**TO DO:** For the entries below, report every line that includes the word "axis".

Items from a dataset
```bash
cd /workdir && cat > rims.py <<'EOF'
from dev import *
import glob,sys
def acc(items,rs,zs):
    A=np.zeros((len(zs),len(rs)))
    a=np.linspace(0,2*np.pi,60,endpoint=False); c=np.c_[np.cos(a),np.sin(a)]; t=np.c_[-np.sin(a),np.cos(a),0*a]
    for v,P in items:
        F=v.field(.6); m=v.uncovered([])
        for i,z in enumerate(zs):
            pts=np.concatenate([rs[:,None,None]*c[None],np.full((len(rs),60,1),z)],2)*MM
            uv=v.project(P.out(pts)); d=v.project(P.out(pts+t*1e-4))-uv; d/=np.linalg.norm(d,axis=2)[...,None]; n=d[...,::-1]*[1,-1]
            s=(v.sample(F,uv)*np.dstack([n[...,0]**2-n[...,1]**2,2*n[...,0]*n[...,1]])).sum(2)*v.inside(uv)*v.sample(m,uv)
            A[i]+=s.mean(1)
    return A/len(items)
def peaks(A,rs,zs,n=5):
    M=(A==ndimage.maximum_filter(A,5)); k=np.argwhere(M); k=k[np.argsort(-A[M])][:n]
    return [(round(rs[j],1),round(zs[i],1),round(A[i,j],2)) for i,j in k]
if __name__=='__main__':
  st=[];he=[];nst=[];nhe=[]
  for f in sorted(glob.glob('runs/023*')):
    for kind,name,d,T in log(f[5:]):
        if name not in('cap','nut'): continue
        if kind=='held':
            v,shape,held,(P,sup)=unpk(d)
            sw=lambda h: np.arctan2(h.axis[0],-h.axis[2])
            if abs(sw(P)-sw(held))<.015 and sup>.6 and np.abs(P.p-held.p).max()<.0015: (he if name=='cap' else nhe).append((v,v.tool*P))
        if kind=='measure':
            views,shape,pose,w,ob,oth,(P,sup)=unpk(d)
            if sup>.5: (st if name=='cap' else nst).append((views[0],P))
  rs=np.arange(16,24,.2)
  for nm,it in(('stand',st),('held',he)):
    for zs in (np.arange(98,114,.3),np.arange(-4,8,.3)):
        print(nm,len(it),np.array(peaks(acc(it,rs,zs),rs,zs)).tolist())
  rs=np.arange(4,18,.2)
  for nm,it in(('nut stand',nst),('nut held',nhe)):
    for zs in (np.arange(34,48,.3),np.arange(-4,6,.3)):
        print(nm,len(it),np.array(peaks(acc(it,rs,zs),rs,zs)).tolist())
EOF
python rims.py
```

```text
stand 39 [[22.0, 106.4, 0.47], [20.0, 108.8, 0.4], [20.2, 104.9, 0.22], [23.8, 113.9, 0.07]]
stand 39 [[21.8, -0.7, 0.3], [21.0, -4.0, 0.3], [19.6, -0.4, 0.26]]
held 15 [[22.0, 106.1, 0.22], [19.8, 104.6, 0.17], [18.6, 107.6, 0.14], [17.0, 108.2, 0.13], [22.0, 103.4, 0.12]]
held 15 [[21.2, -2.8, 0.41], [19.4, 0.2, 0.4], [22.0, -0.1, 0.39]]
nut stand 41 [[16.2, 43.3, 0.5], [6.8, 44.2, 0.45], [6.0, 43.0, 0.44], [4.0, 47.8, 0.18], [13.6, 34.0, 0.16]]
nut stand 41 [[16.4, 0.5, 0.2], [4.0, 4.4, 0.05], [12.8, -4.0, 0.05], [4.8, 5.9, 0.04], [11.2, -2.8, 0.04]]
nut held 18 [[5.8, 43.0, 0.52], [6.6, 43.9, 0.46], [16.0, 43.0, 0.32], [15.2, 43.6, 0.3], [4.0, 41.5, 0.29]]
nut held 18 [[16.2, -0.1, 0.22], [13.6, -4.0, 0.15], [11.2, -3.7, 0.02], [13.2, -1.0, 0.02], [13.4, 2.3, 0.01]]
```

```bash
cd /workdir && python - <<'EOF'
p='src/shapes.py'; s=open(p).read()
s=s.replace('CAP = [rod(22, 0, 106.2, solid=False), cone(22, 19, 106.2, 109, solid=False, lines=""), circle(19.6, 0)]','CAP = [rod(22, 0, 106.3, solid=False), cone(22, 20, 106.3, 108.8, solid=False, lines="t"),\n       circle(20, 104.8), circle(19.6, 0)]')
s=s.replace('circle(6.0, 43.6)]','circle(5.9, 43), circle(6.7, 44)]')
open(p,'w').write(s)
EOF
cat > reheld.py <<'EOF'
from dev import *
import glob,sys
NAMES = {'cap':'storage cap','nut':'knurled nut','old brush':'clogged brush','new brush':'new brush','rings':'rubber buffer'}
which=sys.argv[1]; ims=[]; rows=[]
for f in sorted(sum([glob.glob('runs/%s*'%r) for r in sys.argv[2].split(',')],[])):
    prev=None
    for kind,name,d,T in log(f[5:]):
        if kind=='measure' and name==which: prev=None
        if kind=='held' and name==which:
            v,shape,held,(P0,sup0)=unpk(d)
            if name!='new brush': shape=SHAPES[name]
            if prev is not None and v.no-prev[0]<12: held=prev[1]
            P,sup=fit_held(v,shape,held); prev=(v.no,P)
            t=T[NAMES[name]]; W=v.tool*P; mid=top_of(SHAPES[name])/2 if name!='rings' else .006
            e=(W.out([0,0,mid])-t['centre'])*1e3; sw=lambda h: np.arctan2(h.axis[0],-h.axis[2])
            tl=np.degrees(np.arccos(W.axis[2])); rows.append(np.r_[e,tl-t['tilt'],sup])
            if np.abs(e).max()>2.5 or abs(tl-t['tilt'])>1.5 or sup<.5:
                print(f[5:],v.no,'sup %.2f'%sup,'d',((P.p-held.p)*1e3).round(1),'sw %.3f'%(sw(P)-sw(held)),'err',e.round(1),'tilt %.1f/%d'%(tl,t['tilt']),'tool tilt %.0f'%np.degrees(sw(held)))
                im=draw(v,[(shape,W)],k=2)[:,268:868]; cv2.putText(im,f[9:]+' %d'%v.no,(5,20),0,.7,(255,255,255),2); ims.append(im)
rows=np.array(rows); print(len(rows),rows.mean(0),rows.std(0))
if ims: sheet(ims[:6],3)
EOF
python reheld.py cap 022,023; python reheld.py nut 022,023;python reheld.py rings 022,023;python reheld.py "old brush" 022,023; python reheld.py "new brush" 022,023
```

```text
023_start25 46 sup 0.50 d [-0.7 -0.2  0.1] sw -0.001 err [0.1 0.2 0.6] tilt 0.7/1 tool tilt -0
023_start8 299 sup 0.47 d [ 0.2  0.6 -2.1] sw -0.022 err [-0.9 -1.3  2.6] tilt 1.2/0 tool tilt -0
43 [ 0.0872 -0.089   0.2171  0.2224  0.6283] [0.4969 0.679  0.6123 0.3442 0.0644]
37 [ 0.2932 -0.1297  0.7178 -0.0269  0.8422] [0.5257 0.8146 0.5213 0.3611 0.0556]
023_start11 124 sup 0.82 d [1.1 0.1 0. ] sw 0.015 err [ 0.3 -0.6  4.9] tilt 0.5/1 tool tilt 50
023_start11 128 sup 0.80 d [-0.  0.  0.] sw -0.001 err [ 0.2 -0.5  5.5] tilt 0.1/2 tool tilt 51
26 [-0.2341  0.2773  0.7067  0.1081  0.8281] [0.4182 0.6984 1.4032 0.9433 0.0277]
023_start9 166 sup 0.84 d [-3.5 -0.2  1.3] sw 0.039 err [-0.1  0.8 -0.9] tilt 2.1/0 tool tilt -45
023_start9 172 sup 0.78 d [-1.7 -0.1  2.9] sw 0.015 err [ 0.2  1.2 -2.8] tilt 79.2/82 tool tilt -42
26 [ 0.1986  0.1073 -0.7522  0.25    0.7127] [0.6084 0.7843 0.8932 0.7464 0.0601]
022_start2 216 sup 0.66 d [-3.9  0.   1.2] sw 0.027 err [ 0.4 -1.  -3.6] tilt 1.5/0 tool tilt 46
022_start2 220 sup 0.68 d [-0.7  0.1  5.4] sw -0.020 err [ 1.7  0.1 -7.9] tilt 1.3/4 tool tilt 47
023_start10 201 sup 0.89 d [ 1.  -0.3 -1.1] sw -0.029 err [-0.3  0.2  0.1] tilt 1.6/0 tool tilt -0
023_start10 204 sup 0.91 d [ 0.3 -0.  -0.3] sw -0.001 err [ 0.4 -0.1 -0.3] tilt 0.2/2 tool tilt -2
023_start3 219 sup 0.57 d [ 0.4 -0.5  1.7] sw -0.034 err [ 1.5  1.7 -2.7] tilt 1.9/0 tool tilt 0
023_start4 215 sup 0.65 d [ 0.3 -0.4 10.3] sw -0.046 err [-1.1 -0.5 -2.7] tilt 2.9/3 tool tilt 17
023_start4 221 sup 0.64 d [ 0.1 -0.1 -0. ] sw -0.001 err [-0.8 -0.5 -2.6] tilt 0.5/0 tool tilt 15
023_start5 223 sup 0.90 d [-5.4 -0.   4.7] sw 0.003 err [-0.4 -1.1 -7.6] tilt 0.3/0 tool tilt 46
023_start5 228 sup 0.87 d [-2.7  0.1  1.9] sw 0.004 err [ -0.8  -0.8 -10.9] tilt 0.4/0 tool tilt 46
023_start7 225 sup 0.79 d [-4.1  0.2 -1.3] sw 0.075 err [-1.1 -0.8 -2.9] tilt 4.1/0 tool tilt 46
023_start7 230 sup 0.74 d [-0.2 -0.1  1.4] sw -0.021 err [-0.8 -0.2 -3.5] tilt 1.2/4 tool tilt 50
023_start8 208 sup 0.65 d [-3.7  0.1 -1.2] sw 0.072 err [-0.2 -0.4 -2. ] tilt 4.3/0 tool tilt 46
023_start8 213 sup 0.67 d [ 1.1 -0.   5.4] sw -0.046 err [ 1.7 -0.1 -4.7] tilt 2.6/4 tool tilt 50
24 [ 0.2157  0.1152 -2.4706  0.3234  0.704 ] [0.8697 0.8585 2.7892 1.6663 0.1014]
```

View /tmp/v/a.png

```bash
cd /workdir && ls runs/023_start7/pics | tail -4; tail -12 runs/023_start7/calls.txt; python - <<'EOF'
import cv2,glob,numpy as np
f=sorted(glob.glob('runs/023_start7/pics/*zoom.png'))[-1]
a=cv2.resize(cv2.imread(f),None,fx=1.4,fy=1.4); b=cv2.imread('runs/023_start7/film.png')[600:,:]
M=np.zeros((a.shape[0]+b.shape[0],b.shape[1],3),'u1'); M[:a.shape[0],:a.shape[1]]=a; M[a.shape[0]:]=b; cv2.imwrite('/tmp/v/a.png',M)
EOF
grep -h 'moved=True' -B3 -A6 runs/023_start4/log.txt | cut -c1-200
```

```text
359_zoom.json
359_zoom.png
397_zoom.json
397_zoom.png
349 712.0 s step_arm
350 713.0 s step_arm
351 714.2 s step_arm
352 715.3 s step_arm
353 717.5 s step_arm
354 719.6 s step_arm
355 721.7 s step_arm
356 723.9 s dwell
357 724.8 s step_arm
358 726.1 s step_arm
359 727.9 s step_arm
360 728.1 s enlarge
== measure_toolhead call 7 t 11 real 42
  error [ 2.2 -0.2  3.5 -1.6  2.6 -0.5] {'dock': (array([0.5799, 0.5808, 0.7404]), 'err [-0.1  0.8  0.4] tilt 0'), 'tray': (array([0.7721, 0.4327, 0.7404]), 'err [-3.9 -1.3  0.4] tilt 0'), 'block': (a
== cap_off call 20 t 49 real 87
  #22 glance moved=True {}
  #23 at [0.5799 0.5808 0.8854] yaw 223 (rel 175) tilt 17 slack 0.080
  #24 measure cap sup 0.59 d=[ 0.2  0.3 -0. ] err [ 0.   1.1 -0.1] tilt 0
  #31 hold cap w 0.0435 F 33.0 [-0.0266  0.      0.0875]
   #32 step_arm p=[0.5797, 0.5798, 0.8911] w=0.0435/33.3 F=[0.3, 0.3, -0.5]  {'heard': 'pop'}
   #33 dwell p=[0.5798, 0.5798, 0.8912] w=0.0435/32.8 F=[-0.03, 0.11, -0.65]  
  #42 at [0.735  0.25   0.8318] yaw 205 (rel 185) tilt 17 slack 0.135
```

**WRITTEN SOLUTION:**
            uv=v.project(P.out(pts)); d=v.project(P.out(pts+t*1e-4))-uv; d/=np.linalg.norm(d,axis=2)[...,None]; n=d[...,::-1]*[1,-1]
            sw=lambda h: np.arctan2(h.axis[0],-h.axis[2])
            e=(W.out([0,0,mid])-t['centre'])*1e3; sw=lambda h: np.arctan2(h.axis[0],-h.axis[2])
            tl=np.degrees(np.arccos(W.axis[2])); rows.append(np.r_[e,tl-t['tilt'],sup])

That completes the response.